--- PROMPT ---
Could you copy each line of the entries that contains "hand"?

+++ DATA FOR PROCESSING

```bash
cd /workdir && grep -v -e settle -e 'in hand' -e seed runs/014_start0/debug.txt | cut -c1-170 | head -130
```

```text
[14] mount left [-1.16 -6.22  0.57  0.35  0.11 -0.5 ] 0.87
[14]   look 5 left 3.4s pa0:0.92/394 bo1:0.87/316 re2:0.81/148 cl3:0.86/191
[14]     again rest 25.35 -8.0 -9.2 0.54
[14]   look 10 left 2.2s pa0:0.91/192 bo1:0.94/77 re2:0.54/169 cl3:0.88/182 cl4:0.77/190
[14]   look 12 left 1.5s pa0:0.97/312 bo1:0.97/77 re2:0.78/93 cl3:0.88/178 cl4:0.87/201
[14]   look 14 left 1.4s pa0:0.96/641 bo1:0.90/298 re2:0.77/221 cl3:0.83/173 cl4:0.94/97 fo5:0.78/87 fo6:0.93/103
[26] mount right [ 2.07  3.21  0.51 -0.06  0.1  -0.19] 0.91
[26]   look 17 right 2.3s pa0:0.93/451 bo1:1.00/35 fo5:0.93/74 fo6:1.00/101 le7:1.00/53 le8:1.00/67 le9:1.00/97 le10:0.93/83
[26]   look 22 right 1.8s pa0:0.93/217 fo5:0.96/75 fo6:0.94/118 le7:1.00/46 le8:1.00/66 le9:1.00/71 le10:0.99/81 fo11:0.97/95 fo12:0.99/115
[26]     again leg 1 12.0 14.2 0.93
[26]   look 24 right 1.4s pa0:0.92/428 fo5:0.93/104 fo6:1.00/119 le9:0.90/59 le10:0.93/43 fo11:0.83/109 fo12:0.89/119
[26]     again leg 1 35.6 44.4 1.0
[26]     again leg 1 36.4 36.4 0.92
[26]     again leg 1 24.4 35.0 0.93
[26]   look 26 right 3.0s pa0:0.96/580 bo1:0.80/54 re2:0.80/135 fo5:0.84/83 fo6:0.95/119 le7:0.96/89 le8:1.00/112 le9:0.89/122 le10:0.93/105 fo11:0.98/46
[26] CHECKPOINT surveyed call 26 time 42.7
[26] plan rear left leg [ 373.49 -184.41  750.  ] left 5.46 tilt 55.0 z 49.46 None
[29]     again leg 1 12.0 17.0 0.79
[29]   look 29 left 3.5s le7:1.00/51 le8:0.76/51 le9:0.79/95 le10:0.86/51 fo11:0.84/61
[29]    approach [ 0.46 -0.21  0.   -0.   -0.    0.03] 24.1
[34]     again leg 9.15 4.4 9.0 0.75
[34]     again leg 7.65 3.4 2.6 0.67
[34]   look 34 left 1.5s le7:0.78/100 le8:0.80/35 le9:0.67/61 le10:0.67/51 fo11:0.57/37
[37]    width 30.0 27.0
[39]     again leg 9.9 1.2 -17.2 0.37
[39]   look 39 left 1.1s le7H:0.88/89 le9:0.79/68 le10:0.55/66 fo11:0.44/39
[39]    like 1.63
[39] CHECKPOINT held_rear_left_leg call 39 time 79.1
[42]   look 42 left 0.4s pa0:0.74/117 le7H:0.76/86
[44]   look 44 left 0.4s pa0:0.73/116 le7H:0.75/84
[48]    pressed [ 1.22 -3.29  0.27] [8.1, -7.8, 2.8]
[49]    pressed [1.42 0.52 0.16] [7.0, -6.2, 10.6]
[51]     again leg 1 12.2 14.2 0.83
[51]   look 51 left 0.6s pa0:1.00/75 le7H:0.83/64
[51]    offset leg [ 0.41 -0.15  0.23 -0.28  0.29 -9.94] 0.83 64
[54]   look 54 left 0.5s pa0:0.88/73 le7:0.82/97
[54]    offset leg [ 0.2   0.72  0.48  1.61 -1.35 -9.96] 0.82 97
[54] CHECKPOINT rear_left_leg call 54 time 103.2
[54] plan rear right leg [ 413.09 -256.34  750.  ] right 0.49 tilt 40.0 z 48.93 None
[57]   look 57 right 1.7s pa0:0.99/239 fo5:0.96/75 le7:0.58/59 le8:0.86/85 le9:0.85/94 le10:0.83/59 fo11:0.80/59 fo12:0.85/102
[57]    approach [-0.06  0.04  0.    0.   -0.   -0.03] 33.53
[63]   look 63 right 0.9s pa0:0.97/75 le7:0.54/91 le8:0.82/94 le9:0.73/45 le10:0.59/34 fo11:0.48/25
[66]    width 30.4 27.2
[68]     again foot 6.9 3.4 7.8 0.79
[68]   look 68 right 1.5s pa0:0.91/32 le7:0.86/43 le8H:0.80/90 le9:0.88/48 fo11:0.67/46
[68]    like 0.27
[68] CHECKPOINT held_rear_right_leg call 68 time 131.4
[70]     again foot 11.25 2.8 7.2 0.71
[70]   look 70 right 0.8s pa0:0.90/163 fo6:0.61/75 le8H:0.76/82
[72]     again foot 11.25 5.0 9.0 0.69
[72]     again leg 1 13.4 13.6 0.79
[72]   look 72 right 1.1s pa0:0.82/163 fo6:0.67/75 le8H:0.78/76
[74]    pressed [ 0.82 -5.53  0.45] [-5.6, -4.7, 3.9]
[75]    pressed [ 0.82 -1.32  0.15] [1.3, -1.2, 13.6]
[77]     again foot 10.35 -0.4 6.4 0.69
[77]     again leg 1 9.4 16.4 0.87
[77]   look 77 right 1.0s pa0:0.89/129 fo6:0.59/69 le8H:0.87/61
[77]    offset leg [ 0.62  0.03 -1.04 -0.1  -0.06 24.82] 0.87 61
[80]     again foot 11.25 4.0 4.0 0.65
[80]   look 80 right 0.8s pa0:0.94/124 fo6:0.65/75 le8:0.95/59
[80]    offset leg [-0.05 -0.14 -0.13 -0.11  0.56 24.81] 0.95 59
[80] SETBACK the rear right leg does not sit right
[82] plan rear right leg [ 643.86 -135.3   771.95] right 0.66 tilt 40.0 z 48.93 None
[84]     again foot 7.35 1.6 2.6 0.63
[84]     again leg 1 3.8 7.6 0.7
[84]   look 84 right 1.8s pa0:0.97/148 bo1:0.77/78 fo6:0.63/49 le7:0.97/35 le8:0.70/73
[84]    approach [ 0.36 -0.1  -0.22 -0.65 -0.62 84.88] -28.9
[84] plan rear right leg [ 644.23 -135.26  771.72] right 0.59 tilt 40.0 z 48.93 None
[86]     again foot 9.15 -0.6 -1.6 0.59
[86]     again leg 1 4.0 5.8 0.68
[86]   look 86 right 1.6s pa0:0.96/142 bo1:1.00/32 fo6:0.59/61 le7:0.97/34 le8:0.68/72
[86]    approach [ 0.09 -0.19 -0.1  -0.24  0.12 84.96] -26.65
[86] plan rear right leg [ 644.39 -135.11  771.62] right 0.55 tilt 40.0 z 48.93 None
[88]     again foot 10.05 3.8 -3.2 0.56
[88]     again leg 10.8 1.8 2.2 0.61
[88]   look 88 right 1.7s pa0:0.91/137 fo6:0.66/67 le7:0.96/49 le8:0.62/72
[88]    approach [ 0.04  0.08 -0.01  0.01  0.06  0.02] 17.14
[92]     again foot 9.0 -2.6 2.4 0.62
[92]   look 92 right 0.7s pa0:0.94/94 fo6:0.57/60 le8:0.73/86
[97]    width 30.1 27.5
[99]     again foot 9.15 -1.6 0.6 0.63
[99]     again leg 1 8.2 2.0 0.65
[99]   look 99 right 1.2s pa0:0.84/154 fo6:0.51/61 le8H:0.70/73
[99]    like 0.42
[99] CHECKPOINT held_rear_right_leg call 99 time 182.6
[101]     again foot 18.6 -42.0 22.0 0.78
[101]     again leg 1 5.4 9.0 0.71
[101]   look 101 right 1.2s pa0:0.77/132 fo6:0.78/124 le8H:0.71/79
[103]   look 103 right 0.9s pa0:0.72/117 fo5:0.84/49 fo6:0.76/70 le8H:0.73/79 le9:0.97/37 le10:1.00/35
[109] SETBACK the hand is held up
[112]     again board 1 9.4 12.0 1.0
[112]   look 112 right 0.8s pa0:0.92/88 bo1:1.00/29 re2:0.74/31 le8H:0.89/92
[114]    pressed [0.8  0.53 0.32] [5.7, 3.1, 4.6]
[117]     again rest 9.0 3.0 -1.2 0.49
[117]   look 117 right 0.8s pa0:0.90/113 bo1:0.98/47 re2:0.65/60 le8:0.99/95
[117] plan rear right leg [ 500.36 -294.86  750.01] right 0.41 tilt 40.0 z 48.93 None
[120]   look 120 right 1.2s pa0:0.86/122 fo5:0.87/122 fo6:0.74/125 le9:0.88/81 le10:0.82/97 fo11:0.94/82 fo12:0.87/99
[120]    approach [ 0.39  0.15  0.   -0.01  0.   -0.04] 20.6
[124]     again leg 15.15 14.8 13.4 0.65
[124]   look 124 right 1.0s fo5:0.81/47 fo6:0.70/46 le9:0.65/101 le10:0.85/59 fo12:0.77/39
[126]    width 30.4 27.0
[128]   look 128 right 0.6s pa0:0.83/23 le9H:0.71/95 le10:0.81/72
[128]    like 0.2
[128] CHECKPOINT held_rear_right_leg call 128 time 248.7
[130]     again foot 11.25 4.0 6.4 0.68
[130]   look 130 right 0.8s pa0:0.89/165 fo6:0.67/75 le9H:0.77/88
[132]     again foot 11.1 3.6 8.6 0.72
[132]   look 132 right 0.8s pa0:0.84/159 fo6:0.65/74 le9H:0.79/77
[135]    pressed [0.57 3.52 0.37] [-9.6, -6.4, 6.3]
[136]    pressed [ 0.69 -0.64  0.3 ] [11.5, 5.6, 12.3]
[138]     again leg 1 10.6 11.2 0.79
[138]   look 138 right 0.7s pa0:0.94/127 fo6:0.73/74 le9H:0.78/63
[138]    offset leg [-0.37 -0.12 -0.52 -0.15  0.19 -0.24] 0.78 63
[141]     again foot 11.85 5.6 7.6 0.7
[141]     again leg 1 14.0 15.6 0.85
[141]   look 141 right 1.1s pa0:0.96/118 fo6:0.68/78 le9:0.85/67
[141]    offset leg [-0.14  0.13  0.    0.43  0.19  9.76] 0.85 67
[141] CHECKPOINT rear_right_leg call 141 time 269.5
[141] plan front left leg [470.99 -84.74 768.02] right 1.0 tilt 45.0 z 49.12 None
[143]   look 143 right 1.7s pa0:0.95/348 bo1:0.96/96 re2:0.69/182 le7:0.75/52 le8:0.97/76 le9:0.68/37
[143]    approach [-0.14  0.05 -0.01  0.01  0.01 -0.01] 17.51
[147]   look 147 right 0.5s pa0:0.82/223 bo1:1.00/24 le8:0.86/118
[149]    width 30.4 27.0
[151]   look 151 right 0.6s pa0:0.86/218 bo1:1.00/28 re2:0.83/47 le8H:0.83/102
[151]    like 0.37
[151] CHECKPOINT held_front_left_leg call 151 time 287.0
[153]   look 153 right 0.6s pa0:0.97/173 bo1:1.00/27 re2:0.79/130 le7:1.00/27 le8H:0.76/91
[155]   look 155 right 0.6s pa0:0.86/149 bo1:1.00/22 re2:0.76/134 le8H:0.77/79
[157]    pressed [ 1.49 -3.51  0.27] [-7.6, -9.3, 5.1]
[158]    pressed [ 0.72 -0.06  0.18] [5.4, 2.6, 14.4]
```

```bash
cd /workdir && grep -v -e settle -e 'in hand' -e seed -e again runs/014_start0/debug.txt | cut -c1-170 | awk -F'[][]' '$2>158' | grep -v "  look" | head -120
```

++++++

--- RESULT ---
cd /workdir && grep -v -e settle -e 'in hand' -e seed runs/014_start0/debug.txt | cut -c1-170 | head -130
[109] SETBACK the hand is held up
cd /workdir && grep -v -e settle -e 'in hand' -e seed -e again runs/014_start0/debug.txt | cut -c1-170 | awk -F'[][]' '$2>158' | grep -v "  look" | head -120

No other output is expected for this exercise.